Feature image courtesy of Shutterstock user Panos Karapanagiotis.

14 Responses to “Because Hadoop isn’t perfect: 8 ways to replace HDFS”

  1. Cameron

    The ParaScale distributed storage and computation platform perhaps deserves a mention here too as one of the early vendors that integrated Hadoop into the platform and submitted the filesystem plugin to the open source community back in 2009/2010 time frame. The ParaScale filesystem provided fast parallel ingest via standard NFS protocol, full read/write POSIX semantics, a distributed and replicated object store, global namespace, and many other enterprise features. Hitachi Data Systems acquired ParaScale in 2010.


  2. gengstrand

    I think that it is disingenuous to propose expensive proprietary solutions as alternatives to an open source solution. Perhaps a more valuable article would be to propose open source alternatives instead. At Zoosk, we used instead of Hadoop for the implementation of our activity feed. The Apache Solr project is our open source alternative to Hadoop.

    • Derrick Harris

      I think it depends on your use case. If you’re a Fortune 500 company, you might want to pay for performance, reliability, etc. And some alternative, such as Gluster (mentioned in comments), are open source but vendor-backed.

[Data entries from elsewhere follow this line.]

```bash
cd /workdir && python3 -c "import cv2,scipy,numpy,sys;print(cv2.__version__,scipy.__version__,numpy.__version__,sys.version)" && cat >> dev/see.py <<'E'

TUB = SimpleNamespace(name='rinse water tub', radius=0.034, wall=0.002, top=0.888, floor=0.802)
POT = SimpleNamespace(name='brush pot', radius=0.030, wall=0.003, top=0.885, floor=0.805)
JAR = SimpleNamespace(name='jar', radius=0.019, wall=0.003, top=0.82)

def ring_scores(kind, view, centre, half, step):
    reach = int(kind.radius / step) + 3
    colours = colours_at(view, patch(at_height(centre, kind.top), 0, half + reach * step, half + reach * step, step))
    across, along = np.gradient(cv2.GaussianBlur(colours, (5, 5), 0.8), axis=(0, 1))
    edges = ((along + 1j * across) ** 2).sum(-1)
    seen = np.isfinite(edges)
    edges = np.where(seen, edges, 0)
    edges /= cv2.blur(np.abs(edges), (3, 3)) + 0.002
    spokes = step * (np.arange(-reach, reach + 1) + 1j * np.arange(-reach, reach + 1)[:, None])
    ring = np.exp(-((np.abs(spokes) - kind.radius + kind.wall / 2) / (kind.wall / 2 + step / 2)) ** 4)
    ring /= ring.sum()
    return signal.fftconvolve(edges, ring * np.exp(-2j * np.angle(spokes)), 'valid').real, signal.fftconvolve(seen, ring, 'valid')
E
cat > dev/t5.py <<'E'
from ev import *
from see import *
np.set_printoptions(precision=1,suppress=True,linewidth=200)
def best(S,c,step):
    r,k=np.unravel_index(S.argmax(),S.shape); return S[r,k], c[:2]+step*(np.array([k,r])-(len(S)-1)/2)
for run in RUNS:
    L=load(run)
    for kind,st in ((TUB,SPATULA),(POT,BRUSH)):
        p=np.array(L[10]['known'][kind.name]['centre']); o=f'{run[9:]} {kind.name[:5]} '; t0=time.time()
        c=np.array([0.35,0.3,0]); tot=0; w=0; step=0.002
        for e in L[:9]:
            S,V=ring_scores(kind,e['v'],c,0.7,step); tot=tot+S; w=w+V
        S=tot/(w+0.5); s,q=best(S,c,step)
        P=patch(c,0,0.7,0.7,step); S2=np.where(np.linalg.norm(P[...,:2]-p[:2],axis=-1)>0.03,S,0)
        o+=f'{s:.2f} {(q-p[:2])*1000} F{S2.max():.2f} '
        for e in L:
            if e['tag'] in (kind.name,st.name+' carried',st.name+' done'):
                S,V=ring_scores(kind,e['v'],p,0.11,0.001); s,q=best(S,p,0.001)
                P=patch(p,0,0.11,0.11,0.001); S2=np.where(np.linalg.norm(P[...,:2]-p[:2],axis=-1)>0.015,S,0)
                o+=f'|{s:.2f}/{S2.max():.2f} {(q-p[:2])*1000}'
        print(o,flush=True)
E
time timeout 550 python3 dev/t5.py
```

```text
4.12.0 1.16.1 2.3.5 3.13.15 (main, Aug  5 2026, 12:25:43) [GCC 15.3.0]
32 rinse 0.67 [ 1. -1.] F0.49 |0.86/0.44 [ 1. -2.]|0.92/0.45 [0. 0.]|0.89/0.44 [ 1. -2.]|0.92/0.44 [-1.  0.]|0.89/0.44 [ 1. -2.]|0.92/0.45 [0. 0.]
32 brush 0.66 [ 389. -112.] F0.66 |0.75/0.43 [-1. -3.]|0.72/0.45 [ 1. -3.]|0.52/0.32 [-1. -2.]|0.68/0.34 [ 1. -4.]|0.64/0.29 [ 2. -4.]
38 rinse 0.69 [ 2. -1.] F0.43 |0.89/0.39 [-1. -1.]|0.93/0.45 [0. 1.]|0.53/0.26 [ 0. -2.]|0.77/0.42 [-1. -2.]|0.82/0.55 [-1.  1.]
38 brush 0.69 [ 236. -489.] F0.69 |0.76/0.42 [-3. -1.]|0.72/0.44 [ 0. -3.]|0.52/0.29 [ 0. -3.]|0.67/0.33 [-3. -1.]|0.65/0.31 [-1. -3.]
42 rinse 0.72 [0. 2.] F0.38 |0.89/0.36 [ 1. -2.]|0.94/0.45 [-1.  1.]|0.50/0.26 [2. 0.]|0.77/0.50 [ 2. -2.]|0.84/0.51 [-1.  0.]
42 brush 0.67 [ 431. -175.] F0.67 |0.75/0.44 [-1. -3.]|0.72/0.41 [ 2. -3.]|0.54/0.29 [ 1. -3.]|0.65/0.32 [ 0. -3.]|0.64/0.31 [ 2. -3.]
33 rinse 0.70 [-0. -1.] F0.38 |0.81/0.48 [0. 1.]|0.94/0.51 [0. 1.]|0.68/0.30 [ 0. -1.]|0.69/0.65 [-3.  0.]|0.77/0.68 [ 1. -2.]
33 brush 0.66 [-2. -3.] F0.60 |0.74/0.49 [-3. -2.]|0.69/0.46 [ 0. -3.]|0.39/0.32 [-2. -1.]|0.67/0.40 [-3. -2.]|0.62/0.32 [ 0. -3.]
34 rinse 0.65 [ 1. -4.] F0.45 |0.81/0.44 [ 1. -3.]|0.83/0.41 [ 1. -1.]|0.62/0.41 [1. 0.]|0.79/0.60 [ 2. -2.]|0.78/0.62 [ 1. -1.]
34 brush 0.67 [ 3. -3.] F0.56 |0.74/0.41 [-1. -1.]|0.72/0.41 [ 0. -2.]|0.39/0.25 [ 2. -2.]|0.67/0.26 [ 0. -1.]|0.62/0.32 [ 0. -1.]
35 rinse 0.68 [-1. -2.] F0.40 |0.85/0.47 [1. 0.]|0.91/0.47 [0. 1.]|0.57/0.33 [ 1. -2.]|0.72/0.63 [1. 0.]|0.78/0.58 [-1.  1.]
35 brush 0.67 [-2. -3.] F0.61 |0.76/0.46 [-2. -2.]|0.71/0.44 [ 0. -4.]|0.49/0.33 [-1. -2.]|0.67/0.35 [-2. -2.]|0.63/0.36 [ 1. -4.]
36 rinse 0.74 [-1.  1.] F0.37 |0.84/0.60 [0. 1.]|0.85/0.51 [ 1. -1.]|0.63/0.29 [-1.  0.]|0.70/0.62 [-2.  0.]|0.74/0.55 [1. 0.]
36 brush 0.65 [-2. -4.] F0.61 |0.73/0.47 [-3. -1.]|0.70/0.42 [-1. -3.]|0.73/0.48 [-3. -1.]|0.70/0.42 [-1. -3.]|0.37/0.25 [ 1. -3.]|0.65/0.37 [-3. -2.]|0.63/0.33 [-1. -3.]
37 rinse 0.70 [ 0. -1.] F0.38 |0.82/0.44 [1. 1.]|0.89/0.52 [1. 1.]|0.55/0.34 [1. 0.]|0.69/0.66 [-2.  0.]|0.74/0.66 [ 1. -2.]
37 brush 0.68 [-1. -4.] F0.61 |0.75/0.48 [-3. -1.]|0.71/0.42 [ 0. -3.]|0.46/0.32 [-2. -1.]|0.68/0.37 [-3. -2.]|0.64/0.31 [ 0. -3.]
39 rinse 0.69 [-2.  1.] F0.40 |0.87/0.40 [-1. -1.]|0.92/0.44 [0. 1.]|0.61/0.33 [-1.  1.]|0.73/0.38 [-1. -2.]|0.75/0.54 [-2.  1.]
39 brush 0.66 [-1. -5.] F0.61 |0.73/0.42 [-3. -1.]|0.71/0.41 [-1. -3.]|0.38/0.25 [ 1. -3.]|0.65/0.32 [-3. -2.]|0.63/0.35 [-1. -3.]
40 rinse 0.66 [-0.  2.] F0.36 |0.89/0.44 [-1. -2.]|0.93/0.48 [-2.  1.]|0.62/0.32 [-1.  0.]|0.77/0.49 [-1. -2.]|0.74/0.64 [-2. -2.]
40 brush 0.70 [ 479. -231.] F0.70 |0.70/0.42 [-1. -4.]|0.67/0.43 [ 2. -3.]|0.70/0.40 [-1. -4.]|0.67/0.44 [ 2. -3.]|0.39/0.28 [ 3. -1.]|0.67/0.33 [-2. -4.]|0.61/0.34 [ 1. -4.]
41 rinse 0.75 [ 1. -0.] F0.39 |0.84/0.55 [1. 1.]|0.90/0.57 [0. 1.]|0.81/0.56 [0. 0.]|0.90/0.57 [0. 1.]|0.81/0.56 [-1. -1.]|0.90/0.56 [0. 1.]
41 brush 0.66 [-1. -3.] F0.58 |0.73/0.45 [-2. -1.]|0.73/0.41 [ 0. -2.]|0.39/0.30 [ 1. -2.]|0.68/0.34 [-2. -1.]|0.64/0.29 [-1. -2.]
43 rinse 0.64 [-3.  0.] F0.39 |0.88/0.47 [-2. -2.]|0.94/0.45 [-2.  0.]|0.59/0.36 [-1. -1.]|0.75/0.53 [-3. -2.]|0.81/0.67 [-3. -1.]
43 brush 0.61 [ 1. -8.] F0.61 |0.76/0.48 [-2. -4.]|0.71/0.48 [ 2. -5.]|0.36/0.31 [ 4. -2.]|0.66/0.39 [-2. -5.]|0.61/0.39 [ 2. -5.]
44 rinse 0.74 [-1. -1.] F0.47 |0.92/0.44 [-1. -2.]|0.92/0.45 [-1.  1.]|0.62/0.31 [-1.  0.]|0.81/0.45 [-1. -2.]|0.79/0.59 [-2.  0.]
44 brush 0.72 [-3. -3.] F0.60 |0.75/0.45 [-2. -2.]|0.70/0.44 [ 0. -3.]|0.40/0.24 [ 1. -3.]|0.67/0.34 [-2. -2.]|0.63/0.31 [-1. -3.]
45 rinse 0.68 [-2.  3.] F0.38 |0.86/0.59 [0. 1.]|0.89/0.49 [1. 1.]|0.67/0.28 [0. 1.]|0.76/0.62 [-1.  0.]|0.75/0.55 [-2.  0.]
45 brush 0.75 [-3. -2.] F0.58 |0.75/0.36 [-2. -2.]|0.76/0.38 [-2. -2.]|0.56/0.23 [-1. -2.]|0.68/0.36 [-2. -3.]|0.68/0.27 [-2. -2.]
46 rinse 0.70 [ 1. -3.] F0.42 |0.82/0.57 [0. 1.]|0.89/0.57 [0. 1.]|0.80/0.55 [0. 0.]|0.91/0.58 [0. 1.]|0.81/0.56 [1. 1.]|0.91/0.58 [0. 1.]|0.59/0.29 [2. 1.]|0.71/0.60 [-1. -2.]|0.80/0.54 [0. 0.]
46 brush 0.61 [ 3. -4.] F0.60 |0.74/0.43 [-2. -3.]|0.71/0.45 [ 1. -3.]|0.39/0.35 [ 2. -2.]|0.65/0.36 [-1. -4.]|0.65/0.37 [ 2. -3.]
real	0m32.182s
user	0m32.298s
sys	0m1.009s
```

  3. Looks like most of the alternatives being promoted are highly expensive proprietary hardware based storage vendors who are feeling threatened by the RISE OF HDFS and crying wolf. Everyone knows that HDFS has its flaws but the benefits outweigh the drawbacks. It has got huge traction and in a few years will be the most dominant technology for data crunching. It is important for the storage vendors to re-invent themselves and not fight for a piece of the hadoop pie. That will mean slow decay for them.

    • Derrick Harris

      I saw your post, and Charles’ (from Cloudera) post. I think you’re both probably right that HDFS wins out in the end. By percentage, it’s probably very dominant now. But there will always be people looking for alternatives.

  4. Bill McColl

    Good post. At Cloudscale we tried using HDFS a while back. Given that we wanted to run realtime analytics, graph analytics, MPI, and bulk synchronous parallelism (BSP), as well as Hadoop, in a unified big data architecture, HDFS was a non-starter. For our purposes, Lustre has proved to be a far better option as a super-fast and super-scalable file system foundation for a unified big data platform. Running Lustre on AWS clusters is new. We are probably the only company currently doing it. To help others get started, we posted how to do it here

    if you want to try out Lustre on cloud clusters for yourself.

  5. Hi Derrick,

    GlusterFS, and by extension Red Hat Storage, have a drop-in compatibility library today that allows you to augment or replace HDFS. The win for customers is that they have a unified data backend they can access either via hadoop operations or via traditional NAS methods, ie. NFS or the GlusterFS client.

  6. Adam Bane

    OpenStack Object Storage deserves a mention in this list. The Hadoop implementation for OpenStack removes the NameNode requirement and streams data directly from the object-store to compute memory (no staging on local disk required).

    The real significance here is OpenStack Storage has already been implemented at HP, Rackspace, and SoftLayer (among other IaaS providers) and can be deployed privately in the Enterprise. Hadoop projects that are started at small scale in these public clouds can easily be migrated in house. Similarly, an in house implementation can easily be extended to these providers for easy access to additional storage and compute resources.